The most important is probably {A} which allows one to reduce all
of the EXP operands of suitable constructors to obtain_tags. The expansion
rules for identification, {G}, {H} and {I}, gives definition to complicated
operands as well as strangely formed ones, e.g. return(... return(X)...).
Rule {A} also illustrates neatly the lack of ordering constraints
on the evaluation of operands. For example, mult(et, exp1, exp2) could
be expanded by applications of {A} to either:
identify(empty, t1, exp1,
identify(empty, t2, exp2, mult(et, obtain_tag(t1), obtain_tag(t2))) )
or:
identify(empty, t2, exp2,
identify(empty, t1, exp1, mult(et, obtain_tag(t1), obtain_tag(t2))) )
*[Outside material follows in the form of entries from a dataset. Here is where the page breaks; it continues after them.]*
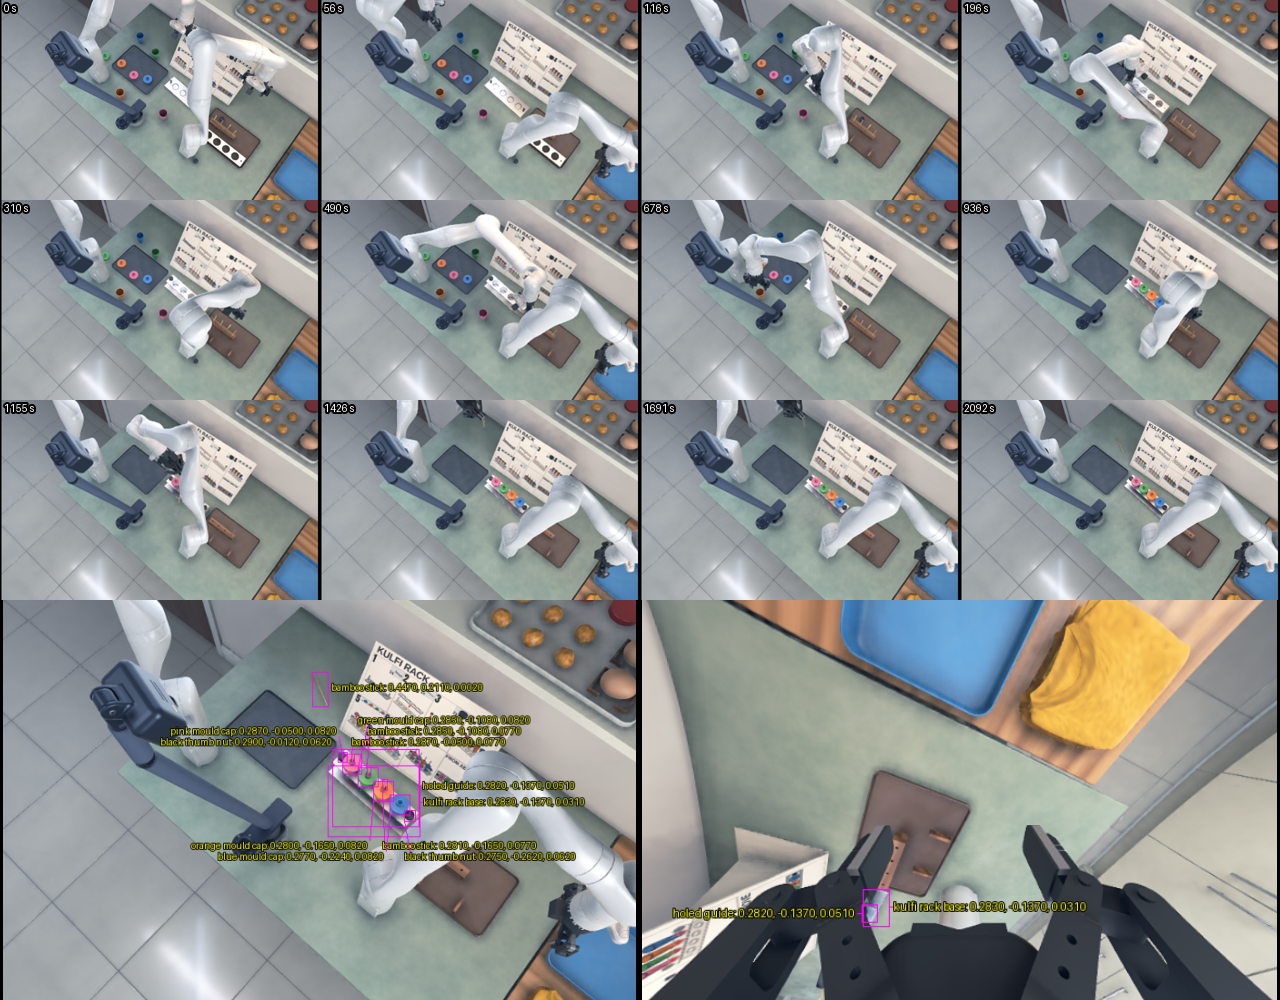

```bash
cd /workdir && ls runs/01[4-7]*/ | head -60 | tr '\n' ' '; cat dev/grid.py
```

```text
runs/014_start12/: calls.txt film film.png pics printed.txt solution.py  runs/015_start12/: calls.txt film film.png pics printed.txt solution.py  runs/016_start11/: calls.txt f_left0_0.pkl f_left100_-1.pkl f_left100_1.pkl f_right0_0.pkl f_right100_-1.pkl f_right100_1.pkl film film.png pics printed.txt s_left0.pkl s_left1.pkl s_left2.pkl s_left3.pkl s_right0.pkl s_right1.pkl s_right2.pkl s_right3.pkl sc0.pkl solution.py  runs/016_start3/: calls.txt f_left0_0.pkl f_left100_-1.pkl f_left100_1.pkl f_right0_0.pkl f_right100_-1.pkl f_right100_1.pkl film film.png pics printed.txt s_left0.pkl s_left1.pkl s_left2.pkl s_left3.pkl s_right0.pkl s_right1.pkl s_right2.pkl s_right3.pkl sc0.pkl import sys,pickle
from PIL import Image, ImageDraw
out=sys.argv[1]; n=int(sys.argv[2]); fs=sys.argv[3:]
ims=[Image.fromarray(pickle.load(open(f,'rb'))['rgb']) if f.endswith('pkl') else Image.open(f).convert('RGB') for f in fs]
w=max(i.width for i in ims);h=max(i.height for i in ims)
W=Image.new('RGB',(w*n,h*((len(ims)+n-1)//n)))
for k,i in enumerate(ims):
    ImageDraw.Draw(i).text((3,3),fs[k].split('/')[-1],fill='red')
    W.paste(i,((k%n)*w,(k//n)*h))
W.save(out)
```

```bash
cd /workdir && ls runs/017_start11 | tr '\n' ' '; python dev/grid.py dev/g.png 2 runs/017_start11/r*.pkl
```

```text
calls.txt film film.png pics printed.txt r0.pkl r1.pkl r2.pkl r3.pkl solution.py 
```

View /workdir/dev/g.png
Both orderings of the evaluations of exp1 and exp2 are acceptable,
regardless of any side-effects in them. There is no requirement that
both expansions should produce the same answer for the multiplications;
the only person who can say whether either result is "wrong"
is the person who specified the program.
variable(empty, nt, make_shape(TOP),
labelled( (L),
... sequence((assign(obtain_tag(nt), make_top())),
goto(L)) ...
contents(TOP, obtain_tag(nt))
)
)
The rules {V}, {W} and {X} allow this to be replaced by:
variable(empty, nt, make_top(),
labelled( (L),
... sequence((obtain_tag(nt)), goto(L)) ...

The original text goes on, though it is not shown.